Examination of Australian applications under the Madrid Protocol: formalities

In word of warning to our foreign clients, Watermark has become aware that IP Australia is issuing provisional refusals against International Registrations Designating Australia (‘IRDAs’) which raise grounds of rejection that are not in fact applicable to IRDAs.

Under Australian legislation, IRDAs are examined under different regulations compared with standard (i.e. national) applications.
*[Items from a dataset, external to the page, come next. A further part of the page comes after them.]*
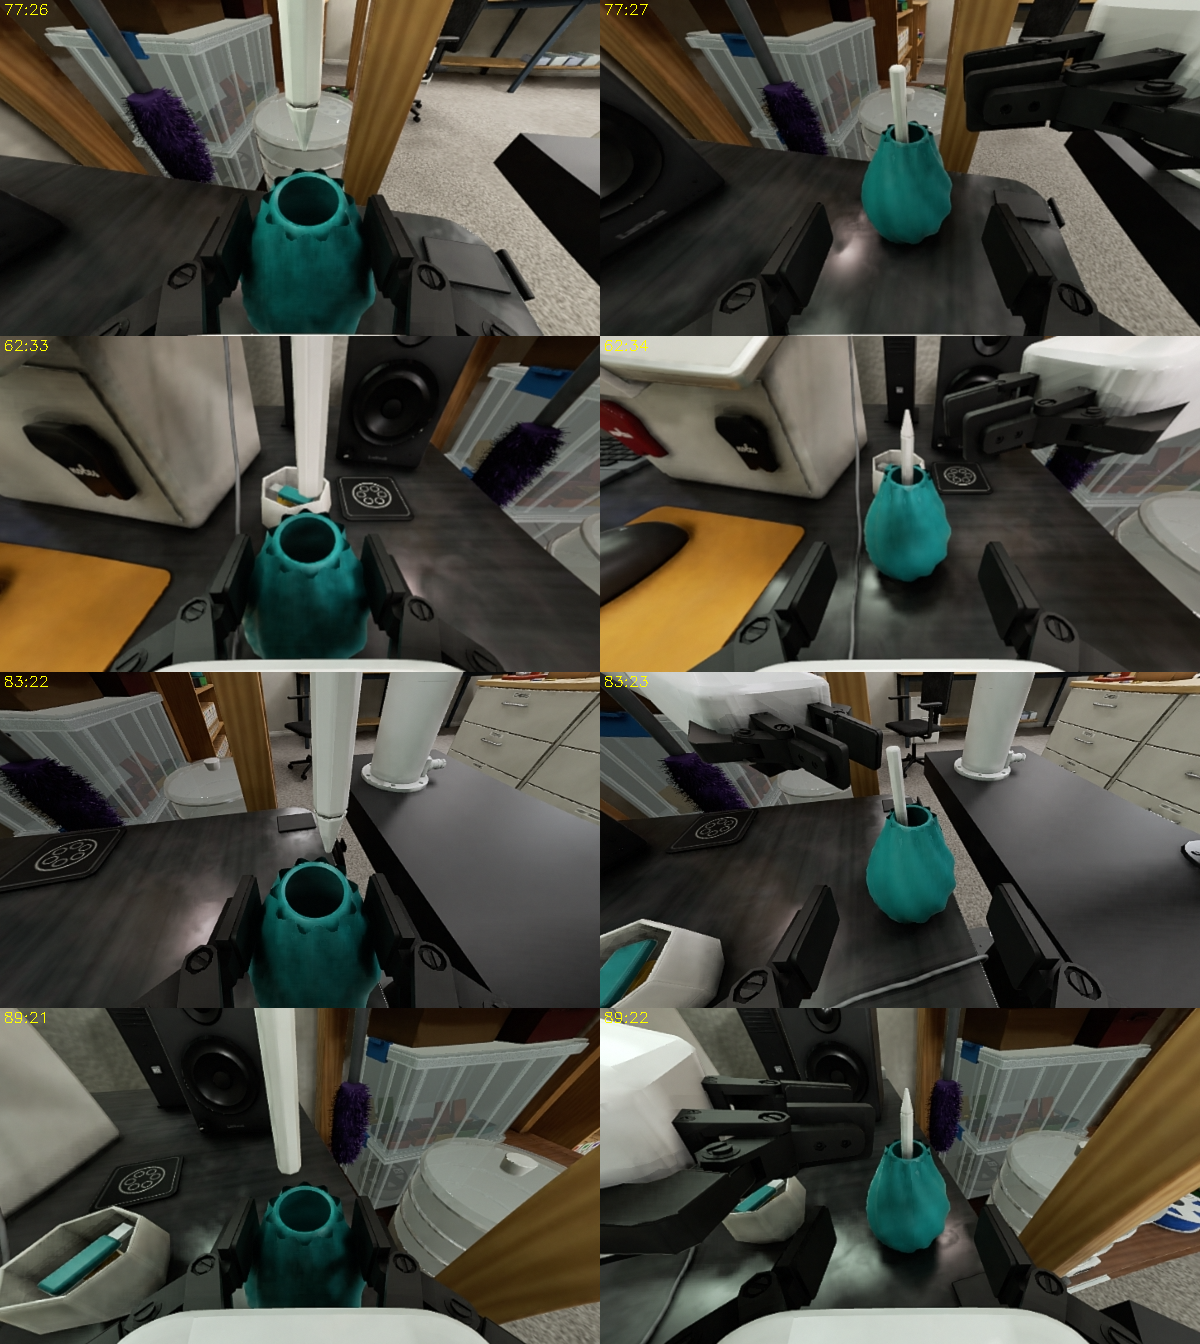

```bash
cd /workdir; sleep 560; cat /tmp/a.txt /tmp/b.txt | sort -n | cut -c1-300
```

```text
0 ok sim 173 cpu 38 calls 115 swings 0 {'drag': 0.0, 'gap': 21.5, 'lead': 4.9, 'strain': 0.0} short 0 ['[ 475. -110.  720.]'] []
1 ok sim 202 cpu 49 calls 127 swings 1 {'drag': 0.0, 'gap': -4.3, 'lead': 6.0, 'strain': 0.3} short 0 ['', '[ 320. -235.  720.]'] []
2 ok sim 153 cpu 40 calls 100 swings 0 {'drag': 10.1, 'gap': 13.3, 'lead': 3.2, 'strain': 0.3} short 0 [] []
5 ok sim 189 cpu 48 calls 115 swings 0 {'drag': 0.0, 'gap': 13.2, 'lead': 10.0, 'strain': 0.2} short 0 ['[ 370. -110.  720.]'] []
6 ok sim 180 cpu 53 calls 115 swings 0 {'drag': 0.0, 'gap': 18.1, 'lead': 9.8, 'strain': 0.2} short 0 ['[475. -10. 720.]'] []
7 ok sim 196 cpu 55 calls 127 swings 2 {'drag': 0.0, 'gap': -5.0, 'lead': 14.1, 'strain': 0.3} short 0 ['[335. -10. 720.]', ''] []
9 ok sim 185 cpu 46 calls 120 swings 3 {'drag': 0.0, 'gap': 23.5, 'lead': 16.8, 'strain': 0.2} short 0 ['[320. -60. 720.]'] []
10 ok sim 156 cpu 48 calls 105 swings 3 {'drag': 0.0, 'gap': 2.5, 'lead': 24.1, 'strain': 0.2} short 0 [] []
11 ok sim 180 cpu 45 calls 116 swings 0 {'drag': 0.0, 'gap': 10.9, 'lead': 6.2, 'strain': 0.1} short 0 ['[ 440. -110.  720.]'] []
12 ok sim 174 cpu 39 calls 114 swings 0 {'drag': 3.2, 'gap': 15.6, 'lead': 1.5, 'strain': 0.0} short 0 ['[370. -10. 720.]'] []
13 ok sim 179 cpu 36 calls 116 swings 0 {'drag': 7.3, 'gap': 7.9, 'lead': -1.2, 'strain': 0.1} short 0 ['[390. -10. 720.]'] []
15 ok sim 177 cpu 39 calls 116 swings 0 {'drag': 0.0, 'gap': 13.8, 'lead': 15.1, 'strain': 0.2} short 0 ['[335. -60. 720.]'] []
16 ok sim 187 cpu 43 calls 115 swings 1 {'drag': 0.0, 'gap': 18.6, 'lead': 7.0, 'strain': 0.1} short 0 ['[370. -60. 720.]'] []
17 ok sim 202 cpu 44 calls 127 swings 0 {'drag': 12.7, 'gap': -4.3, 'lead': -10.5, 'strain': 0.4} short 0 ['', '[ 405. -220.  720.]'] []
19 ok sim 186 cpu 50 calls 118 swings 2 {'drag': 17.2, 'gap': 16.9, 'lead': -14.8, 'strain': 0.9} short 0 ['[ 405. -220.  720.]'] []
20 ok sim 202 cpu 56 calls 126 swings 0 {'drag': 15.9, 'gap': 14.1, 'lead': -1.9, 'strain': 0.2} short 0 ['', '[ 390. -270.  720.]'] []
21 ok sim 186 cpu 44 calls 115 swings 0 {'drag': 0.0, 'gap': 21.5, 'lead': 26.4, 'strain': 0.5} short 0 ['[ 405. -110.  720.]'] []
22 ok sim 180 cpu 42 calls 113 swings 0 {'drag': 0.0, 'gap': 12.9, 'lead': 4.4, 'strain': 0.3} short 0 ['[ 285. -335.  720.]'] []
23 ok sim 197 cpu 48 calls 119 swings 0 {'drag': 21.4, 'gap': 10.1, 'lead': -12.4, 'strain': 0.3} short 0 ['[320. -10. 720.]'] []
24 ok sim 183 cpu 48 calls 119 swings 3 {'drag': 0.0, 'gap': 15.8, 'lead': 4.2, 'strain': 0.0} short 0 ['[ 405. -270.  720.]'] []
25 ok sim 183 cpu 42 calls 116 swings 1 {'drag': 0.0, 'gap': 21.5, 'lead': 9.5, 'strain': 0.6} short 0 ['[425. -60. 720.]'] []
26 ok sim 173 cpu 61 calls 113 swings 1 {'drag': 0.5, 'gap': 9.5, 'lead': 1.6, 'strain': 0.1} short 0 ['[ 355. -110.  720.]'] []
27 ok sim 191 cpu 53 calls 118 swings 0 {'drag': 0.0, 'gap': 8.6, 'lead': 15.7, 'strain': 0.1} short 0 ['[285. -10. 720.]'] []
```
For example, only certain formality objections can be raised against an IRDA, including where:

  • the International Bureau has identified a term as being too vague for the purposes of classification, incomprehensible, or linguistically incorrect;
  • the Holder of an IRDA has used the expression ‘all goods’, ‘all services’, ‘all other goods’ or ‘all other services’ to specify the goods or services; or
  • the trade mark includes non-English words, and no translation has been provided.

However, Australian examiners have issued provisional refusals against IRDAs citing grounds of refusal that do not apply to IRDAs, such as where:

  • the Australian examiner considers that a certain term in the description of goods/services is too vague for the purpose of classification, although the International Bureau has not raised a corresponding objection; or
  • the application does not comply with Regulation 4.3, which requires (among other matters) that all features of a shape mark be depicted in the view(s) provided.

Neither of the above formality objections should be raised against an IRDA, and strictly speaking such objections should be withdrawn if they have been erroneously raised.

Watermark attorneys have been in contact with IP Australia to raise concerns regarding this issue, and we understand that the matter is being given official attention.